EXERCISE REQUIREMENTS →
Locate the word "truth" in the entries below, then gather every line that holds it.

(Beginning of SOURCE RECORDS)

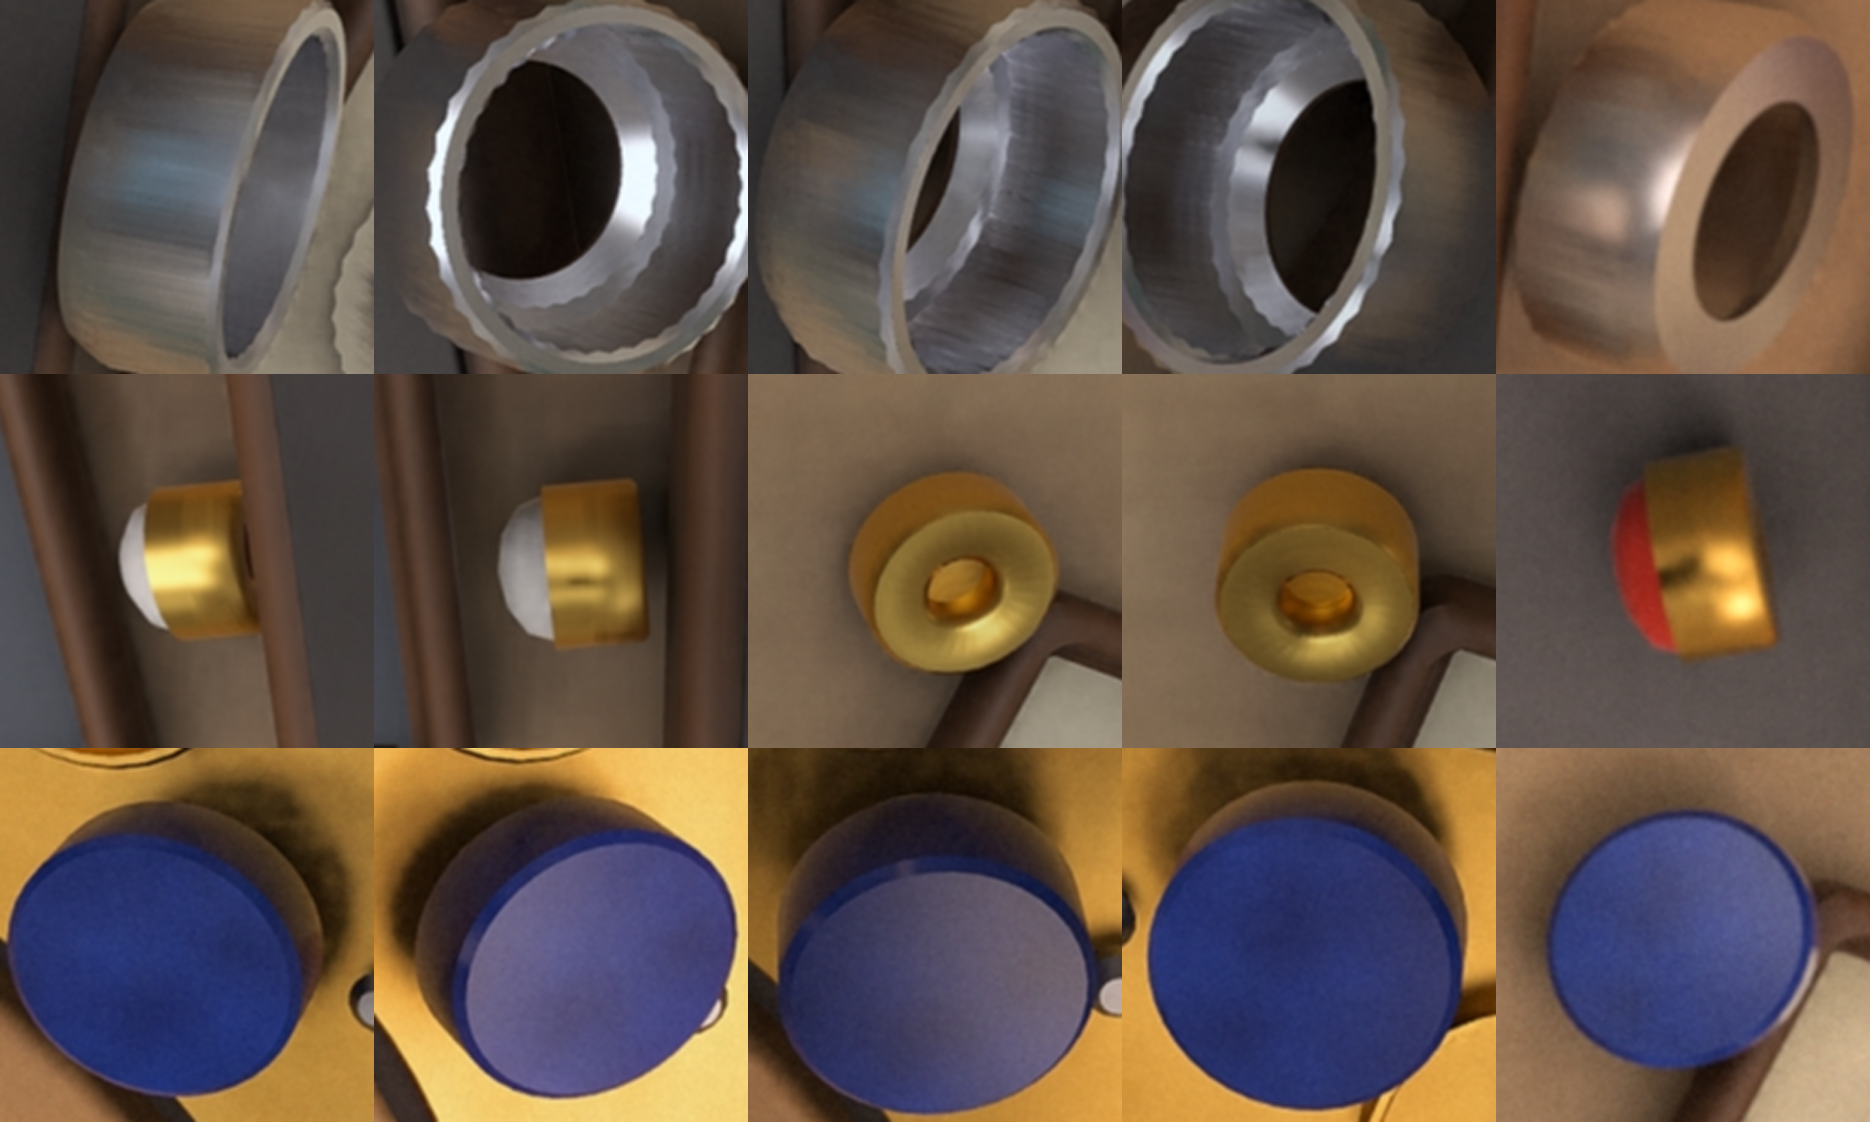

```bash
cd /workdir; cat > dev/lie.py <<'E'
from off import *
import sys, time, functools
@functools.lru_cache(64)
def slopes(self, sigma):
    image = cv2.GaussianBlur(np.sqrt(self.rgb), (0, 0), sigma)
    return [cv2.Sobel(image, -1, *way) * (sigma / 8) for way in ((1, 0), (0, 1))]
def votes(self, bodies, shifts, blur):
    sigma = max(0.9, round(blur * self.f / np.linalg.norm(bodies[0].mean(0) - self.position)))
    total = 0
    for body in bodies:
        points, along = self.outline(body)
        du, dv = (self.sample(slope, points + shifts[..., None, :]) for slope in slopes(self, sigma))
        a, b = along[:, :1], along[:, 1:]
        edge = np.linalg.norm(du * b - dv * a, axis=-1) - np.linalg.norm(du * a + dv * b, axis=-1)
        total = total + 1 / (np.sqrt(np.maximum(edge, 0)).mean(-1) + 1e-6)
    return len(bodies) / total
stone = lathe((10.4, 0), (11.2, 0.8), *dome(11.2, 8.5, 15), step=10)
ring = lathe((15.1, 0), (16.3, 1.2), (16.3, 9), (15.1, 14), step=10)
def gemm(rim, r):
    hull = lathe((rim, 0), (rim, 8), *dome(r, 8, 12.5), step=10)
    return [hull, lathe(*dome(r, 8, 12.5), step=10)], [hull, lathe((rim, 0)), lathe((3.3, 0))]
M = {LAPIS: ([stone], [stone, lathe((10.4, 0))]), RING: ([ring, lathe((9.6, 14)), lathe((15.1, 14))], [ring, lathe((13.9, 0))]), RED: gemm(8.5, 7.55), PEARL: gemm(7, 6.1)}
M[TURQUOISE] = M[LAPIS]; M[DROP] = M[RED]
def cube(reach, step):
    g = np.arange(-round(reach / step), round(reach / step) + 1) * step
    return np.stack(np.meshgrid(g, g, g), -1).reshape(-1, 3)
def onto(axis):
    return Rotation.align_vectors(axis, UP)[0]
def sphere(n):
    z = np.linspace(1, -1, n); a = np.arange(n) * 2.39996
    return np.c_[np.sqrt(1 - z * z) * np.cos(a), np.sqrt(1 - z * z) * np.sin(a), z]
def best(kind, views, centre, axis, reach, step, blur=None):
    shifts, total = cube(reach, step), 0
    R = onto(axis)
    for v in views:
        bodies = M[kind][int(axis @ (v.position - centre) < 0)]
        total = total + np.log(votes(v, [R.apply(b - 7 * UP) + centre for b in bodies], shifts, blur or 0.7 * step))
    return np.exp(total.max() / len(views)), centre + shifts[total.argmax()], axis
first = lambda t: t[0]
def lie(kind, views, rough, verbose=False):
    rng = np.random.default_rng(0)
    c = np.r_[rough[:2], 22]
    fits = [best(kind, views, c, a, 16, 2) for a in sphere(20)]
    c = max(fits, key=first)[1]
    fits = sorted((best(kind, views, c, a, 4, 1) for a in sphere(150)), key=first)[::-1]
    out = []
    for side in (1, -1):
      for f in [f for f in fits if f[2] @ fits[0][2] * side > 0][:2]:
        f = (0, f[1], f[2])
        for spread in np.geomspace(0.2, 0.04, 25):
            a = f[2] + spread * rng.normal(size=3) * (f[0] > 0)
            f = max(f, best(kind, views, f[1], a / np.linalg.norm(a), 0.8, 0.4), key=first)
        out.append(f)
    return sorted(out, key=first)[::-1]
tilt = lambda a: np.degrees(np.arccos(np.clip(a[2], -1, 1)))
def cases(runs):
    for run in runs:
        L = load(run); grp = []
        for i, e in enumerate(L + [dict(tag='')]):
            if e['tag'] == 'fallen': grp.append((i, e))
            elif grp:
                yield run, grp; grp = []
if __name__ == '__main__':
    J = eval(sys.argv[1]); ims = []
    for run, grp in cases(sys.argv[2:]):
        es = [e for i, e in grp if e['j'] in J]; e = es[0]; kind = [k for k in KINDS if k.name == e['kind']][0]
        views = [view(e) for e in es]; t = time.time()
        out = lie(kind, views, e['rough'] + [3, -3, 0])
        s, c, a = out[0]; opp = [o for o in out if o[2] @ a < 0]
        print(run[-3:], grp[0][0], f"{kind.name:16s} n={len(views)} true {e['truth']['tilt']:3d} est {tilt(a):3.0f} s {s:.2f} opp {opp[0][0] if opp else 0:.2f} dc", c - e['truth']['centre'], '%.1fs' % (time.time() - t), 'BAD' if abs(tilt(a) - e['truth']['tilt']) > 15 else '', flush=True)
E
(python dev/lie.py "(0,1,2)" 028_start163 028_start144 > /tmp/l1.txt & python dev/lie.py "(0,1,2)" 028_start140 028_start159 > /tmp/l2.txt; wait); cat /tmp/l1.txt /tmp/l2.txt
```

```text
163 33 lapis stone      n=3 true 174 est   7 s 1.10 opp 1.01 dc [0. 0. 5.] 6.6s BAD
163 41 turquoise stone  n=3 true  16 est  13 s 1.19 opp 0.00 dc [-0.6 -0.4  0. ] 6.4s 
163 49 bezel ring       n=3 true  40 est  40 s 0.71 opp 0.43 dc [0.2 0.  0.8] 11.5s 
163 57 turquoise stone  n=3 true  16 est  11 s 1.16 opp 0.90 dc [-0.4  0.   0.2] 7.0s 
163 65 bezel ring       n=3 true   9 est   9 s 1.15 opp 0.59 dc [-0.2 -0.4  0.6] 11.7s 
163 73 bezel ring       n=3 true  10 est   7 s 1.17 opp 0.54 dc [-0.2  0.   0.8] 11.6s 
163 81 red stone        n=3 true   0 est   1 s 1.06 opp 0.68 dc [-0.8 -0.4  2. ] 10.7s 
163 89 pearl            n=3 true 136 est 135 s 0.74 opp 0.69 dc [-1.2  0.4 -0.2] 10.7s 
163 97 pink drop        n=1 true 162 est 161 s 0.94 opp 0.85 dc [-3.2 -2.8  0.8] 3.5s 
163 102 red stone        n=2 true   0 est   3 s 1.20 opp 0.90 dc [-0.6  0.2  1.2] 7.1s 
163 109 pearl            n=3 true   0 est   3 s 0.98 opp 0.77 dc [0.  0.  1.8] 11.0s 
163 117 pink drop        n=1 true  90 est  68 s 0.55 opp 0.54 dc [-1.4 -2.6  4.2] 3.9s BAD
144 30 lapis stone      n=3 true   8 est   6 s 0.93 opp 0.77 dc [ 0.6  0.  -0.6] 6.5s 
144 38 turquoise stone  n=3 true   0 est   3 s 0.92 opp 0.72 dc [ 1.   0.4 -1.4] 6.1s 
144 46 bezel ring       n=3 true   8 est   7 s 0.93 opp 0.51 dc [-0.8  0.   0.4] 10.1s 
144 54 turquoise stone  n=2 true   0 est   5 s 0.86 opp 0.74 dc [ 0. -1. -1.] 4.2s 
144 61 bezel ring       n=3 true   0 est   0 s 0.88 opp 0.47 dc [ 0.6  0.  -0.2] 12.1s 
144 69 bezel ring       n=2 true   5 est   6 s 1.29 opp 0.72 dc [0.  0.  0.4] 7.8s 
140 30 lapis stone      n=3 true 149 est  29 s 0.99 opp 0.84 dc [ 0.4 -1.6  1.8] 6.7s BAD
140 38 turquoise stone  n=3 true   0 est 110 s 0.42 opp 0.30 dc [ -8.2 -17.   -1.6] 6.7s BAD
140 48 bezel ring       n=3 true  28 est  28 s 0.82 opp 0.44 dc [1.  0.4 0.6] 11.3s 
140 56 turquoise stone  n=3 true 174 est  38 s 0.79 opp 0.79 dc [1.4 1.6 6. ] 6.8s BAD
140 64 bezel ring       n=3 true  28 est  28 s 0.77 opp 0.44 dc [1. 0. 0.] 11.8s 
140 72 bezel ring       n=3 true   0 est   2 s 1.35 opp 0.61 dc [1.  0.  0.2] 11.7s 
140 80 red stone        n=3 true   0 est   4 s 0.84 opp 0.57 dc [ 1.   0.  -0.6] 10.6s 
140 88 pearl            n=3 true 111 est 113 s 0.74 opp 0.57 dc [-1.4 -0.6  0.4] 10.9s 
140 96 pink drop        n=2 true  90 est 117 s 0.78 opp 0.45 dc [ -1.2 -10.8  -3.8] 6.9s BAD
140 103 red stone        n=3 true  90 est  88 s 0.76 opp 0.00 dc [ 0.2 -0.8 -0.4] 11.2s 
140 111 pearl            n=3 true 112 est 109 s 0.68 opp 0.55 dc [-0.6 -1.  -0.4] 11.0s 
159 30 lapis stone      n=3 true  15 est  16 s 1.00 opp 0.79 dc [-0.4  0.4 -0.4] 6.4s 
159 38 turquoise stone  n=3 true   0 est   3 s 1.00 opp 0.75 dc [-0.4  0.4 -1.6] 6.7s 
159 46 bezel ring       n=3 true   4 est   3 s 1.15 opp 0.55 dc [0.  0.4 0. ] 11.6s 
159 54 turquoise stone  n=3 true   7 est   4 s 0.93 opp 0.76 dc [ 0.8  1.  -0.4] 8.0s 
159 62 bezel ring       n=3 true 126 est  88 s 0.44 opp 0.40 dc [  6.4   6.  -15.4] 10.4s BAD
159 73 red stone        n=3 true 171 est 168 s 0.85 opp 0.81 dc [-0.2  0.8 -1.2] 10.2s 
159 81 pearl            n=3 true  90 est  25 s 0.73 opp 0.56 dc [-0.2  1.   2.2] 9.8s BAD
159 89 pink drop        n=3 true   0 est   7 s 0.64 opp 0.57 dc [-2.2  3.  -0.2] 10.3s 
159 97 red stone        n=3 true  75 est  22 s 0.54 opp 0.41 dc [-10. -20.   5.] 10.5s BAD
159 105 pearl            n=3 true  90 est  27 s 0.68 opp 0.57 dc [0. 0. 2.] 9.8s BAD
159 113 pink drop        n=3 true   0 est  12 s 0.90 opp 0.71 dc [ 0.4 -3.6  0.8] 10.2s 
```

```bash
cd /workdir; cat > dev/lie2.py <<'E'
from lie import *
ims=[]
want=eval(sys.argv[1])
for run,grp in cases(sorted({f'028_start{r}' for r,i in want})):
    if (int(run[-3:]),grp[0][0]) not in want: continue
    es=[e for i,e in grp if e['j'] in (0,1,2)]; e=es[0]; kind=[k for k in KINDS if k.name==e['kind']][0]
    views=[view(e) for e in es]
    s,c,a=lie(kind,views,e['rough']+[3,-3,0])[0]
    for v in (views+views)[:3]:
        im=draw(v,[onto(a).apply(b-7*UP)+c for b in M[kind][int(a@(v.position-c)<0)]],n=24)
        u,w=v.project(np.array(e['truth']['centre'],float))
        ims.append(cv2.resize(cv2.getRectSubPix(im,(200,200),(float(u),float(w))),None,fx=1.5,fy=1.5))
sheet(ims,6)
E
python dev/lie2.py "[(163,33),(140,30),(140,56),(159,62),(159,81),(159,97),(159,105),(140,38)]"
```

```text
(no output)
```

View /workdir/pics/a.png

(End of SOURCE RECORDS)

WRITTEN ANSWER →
        print(run[-3:], grp[0][0], f"{kind.name:16s} n={len(views)} true {e['truth']['tilt']:3d} est {tilt(a):3.0f} s {s:.2f} opp {opp[0][0] if opp else 0:.2f} dc", c - e['truth']['centre'], '%.1fs' % (time.time() - t), 'BAD' if abs(tilt(a) - e['truth']['tilt']) > 15 else '', flush=True)
        u,w=v.project(np.array(e['truth']['centre'],float))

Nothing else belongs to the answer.